The table in the dining-room had been divested of its leaves, and the young couple sat only a few feet apart. The room had once been a banqueting-hall. It was very large and dark. The white light filtered meagrely through the small panes. The wind moaned through the naked elms.

“The country is awfully dull in winter,” remarked Patience. “I wish we were in town.”

“That’s a beautiful speech to make to a husband. I don’t mind so long as you are here.”

“Of course I am deeply flattered,” and she smiled upon him. There seemed nothing else to do.

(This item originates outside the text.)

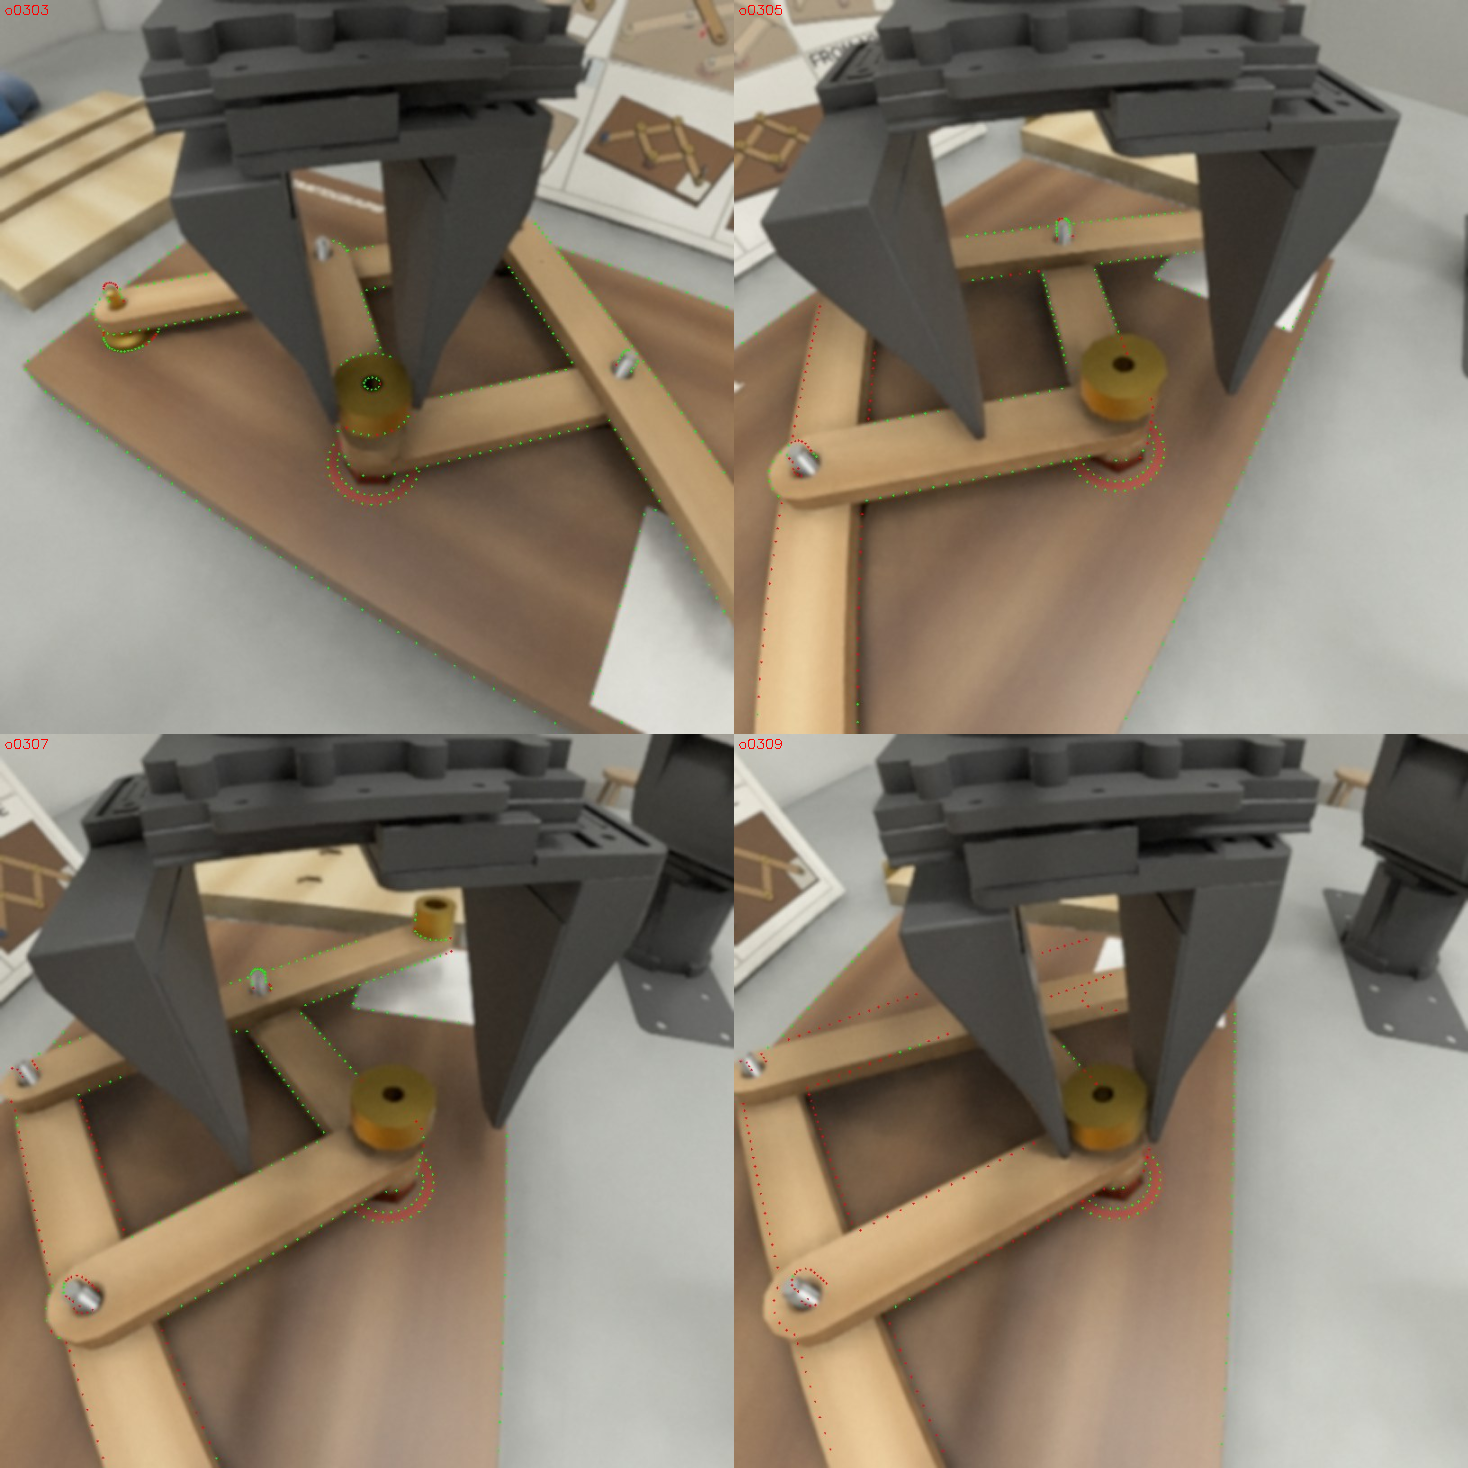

“Damn it!” cried Beverly, “this steak is as thin as a plate and burnt to a cinder. Patience, I do wish you’d give some of your attention to housekeeping and less to books. It is your place to see that things are properly cooked, now that Honora is gone.”

“Oh, dear. I don’t know anything about cooking, or housekeeping, either.”

“Well, then, I’d be much obliged if you’d learn as quickly as possible. Take this steak out,” he said to the maid, “and bring some cold beef or ham. Damn it! I might have known that when Honora went away I’d have nothing fit to eat, with this new cook.”

But Patience refused to continue the conversation, and when the ham and beef came he ate of them with such relish that his good-nature returned as speedily as it had departed.

During the afternoon the scene of the morning was repeated with variations, and the same might be said of the two following days. Then came an interval of sleighing and skating. Then rain turned the snow to slush, and once again Beverly exhibited the characteristics of a caged tiger.

“I shall have nervous prostration before the winter is over,” thought Patience, who was still determined to take the situation humorously, still refused to face her former self. “I do wish the family would come back, mother-in-law and all.”

Occasionally, despite Beverly’s indignant protests, she went to town for the day, and shopped or paid calls with Hal. On one occasion they went to see Rosita. That “beautiful young prima donna of ever increasing popularity” wore black gauze over gold-coloured tights, and acted and sang and danced and allured with consummate art. The opera house was two-thirds crowded with men, although there was the usual matinÉe contingent of girls and young married women.

“Well,” thought Patience, “she’s way ahead of me, for she’s made a success of herself, at least, and is not bothered with scruples and regrets.”

The winter dragged along as slowly as if time had lamed the old man, then fallen asleep. The relations between Patience and Beverly became very strained. His frequent tempers were alternated by sulks. He was genuinely unhappy, for limited as he was, mentally and spiritually, he was very human; and in his primitive way he loved his wife.

Patience’s resolution to go through life as a cynical humourist, deaf and blind to the great wants of her nature, died hard, but it died at last. Monotony accentuated fact, and the time came when pretence failed her, and she visibly shrank from his lightest caress. The tide of horror and loathing had risen slowly, but definitely. He threatened to kill her, to commit suicide, to get a divorce; but his threats did not disturb her. He was too weak to kill himself, too proud to make himself ridiculous in the divorce courts, and too much in love to put her beyond his reach. What sustained her was the hope that his passion would die a natural death, and that they would then go their diverse ways as other married people did,—that had come to seem to her the most blessed meaning of the holy state of matrimony. Then she could enjoy her books, and he would permit her to spend the winters in New York, or in travel.

Beverly’s affections, however, showed no sign of dissolution.